Manusia singa itu kemudian mendendangkan lagu yang ia maksud. Ayu meminta untuk mendendangkan bagian chorus saja. Setelah mendengarkan berulang kali, Ayu mulai tahu lagu yang ia maksud. Ayu mencoba menyanyikan lagu yang ia bayangkan.
"Nah, itu! Begitu lagunya!"
Oh. Ternyata lagu 'kopi dangdut'.
Ayu kemudian memutar lagu itu, sementara manusia setengah singa itu merekam menggunakan concore. Selama rekaman, Ayu menangkap Orang itu ikut menggerakkan tubuhnya dengan pelan mengikuti irama lagu itu. Cara orang itu bergerak, terutama ekornya yang selalu mengibas, terlihat cukup lucu bagi Ayu.
Setelah selesai merekam, orang itu mencoba memutar rekamannya. Untung saja mereka berada di tempat yang tidak datangi orang banyak. Rekaman itu terdengar cukup bagus untuk sebuah lagu yang direkam dari perangkat lain.
"Terima kasih banget ya untuk lagunya."
Ayu membalas dengan anggukan. "Sama-sama."
"Oh, aku baru ingat kita tidak kenalan.

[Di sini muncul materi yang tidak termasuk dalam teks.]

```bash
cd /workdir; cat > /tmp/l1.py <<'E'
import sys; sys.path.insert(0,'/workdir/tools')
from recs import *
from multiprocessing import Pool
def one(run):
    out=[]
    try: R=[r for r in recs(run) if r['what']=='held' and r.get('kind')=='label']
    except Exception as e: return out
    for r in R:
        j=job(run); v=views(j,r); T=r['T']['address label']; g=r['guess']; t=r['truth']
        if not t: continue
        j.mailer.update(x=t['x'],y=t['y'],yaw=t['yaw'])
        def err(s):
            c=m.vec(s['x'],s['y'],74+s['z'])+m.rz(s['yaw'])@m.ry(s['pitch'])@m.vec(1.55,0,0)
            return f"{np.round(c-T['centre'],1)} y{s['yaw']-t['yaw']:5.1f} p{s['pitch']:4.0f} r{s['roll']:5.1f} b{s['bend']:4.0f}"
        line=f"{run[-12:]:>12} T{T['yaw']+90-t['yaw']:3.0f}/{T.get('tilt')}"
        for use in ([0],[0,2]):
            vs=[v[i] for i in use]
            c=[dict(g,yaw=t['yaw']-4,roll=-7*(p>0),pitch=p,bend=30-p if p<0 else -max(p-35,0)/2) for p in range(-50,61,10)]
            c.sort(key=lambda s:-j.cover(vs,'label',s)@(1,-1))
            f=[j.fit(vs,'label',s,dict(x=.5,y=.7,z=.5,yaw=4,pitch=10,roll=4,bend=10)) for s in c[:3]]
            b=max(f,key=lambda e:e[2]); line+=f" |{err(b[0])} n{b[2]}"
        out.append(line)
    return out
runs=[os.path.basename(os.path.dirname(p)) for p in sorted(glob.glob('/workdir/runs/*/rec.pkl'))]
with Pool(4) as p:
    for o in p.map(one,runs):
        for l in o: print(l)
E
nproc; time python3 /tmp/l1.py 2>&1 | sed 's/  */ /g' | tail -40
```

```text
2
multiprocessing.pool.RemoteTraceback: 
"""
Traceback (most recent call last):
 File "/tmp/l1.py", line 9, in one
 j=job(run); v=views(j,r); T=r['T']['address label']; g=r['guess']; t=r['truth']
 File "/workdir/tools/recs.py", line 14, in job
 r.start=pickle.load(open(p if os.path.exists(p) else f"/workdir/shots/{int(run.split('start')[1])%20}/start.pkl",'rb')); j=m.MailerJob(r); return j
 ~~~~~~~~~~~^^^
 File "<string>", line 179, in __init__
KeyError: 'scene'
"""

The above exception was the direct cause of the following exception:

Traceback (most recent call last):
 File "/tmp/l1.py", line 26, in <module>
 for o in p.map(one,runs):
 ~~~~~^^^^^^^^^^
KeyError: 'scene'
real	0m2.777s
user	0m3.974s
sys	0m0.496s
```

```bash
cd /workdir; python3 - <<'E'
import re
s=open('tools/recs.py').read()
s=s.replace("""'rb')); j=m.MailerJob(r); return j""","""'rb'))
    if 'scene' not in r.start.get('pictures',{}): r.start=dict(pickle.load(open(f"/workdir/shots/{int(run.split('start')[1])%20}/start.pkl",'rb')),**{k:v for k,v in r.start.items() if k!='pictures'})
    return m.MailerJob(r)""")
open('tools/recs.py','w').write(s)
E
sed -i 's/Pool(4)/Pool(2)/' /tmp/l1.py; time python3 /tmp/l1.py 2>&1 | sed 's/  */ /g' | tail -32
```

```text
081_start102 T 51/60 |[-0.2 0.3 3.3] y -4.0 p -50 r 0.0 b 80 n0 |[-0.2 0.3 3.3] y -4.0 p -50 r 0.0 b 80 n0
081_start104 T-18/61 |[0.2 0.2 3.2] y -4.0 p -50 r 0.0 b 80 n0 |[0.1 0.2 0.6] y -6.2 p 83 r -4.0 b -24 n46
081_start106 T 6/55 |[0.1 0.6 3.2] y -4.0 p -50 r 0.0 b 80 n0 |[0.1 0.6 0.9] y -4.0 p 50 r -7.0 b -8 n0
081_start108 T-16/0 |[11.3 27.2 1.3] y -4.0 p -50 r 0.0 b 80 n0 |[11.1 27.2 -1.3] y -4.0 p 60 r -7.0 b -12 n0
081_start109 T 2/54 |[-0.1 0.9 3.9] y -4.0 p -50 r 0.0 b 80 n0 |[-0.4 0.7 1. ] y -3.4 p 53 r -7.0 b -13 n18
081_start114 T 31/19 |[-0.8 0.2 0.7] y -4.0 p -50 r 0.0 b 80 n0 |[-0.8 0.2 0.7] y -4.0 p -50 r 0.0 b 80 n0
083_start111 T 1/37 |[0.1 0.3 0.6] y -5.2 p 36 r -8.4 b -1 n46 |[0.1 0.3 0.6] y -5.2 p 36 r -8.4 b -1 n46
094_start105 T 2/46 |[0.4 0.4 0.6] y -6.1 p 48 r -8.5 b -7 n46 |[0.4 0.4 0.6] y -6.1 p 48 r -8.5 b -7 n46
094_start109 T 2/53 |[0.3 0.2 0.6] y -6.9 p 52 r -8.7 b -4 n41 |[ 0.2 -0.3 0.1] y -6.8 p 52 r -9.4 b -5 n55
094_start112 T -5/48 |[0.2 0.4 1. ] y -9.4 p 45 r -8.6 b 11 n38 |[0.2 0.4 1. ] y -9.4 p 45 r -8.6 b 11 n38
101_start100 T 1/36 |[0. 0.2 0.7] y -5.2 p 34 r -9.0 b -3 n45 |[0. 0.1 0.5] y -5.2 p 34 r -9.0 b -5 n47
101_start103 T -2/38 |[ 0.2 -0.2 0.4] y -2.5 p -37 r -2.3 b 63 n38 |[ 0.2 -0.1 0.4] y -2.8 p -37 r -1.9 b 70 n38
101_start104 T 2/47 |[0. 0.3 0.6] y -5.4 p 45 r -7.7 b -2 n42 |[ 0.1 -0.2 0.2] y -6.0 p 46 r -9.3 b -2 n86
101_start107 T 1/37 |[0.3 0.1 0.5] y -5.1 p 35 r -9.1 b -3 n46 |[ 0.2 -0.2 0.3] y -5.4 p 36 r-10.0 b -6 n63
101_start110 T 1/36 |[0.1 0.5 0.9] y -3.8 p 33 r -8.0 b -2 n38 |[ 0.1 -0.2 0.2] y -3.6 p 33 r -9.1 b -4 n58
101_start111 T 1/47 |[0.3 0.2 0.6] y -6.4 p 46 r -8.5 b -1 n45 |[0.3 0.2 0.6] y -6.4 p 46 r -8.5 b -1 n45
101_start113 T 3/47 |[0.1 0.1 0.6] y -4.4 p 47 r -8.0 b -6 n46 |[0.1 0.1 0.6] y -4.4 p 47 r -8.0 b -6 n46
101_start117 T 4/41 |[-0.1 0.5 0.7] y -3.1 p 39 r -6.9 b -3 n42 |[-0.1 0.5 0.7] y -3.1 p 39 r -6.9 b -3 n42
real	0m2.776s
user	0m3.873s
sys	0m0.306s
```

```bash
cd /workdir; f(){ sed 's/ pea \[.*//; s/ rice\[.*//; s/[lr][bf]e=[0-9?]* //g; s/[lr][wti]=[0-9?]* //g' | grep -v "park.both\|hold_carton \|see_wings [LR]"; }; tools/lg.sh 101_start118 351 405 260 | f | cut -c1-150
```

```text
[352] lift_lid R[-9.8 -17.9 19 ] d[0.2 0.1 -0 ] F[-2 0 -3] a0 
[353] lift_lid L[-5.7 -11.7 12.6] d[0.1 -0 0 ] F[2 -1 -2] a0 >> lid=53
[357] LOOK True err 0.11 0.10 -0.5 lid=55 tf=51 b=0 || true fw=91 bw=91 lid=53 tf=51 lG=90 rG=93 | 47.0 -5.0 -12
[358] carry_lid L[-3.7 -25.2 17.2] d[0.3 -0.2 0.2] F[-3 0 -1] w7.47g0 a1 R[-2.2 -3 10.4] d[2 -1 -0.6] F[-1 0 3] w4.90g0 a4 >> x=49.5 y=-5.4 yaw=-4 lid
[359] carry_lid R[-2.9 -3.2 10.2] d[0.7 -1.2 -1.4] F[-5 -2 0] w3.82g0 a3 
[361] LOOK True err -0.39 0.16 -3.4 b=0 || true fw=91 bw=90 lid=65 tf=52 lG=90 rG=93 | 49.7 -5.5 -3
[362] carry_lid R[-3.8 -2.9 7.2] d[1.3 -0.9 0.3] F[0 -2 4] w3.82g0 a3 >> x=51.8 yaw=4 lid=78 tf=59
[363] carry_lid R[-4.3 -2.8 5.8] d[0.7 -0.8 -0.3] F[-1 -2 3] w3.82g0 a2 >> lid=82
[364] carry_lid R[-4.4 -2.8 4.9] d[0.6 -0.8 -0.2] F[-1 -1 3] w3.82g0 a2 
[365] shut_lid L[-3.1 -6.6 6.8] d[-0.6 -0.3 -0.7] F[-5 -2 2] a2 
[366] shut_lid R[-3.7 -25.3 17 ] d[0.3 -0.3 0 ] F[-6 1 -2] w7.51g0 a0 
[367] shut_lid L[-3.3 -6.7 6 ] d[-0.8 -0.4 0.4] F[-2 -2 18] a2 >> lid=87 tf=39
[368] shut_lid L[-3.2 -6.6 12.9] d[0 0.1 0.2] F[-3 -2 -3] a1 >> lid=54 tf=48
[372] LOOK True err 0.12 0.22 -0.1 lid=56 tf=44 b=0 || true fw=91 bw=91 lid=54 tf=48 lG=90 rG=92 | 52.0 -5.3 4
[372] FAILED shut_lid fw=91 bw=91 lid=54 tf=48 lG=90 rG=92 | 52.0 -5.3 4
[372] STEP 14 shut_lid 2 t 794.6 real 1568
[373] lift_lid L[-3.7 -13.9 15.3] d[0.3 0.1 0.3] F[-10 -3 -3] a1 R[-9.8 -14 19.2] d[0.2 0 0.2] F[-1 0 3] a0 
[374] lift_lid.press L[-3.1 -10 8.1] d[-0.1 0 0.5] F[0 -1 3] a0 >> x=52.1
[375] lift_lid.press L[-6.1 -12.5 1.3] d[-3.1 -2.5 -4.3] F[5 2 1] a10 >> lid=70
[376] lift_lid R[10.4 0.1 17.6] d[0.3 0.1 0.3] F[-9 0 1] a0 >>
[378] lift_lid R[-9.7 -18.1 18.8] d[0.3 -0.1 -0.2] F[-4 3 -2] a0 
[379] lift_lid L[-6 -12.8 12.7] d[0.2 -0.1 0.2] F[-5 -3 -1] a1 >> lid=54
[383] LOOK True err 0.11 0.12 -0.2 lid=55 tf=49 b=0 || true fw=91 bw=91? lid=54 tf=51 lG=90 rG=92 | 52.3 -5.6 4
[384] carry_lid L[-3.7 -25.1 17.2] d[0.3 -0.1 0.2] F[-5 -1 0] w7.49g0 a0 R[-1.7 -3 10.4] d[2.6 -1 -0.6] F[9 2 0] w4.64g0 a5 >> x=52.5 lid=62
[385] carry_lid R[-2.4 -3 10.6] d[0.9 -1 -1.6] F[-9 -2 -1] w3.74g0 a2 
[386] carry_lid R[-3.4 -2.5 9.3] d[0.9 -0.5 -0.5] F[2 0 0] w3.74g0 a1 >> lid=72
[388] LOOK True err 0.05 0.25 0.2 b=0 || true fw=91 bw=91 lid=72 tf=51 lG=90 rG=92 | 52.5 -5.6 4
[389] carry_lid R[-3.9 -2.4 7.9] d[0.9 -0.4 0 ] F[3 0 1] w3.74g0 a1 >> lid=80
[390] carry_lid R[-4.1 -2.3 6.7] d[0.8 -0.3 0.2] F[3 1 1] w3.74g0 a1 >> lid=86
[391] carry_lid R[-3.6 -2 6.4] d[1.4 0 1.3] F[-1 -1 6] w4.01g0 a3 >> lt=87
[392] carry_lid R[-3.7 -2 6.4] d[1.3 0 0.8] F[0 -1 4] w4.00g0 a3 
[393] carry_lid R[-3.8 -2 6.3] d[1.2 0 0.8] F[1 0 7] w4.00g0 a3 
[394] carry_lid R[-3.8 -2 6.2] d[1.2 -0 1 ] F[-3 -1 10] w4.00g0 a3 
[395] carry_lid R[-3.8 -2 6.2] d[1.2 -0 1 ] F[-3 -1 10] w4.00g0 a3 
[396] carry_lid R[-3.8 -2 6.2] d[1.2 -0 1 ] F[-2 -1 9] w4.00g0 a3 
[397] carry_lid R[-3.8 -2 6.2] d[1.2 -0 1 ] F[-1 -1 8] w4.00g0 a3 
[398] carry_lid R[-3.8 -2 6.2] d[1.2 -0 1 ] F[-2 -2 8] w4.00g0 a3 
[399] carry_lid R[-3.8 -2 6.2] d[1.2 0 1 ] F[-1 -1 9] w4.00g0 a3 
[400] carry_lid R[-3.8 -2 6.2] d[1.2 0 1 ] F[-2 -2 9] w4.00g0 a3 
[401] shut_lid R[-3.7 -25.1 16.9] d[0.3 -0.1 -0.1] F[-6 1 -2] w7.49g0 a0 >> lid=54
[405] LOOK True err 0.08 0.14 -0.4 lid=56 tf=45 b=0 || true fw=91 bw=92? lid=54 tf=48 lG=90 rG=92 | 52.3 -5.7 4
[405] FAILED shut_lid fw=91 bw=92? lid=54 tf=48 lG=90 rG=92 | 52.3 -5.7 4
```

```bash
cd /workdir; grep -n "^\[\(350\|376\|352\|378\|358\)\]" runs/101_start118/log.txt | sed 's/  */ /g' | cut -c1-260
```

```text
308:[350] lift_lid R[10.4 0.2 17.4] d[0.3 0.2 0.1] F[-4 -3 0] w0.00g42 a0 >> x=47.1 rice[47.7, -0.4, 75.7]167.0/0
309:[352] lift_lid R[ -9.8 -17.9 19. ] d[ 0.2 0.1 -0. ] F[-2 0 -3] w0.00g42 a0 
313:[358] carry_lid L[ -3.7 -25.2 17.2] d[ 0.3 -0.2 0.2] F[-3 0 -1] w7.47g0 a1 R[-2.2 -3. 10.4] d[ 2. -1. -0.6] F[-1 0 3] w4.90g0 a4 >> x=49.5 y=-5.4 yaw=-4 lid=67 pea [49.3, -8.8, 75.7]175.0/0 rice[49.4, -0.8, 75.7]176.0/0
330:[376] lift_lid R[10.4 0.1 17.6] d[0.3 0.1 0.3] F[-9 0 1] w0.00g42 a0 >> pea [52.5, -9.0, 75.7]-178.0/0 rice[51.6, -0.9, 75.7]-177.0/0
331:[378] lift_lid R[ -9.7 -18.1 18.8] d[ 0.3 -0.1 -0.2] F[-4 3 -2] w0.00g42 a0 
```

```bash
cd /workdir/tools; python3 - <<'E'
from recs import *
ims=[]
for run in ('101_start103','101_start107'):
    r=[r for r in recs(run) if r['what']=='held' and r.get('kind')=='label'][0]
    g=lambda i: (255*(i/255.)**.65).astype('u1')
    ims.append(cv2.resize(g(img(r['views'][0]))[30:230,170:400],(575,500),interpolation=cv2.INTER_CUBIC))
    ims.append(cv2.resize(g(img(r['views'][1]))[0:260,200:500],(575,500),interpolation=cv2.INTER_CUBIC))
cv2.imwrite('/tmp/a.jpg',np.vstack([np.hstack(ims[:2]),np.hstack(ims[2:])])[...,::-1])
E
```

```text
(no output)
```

Kenalin, aku Reo Leonhard." Tangan berkuku tajam terulur ke hadapan Ayu.
Dengan hati-hati, Ayu menjabat tangan itu. "Ayu Anjani."
"Namamu unik. Aku suka! Mulai sekarang, kita berteman ya, Ayu!" Reo memasang senyum lebar, membuat gigi-gigi taringnya terlihat jelas.
Ayu yang melihat pemandangan unik di depannya seketika terdiam. Ia benar-benar belum terbiasa berinteraksi dengan makhluk manusia setengah binatang seperti Reo. Gadis itu kemudian mengangguk sebagai balasan.
Perhatian Ayu tertuju pada pakaian yang dikenakan Reo. Terlihat seperti pakaian siswa Akademi Exentraise. Hanya saja, warna vest yang dia kenakan bukan biru, melainkan hijau. Apakah ada yang membedakan sosok di hadapannya itu dengan dirinya atau teman-temannya yang lain?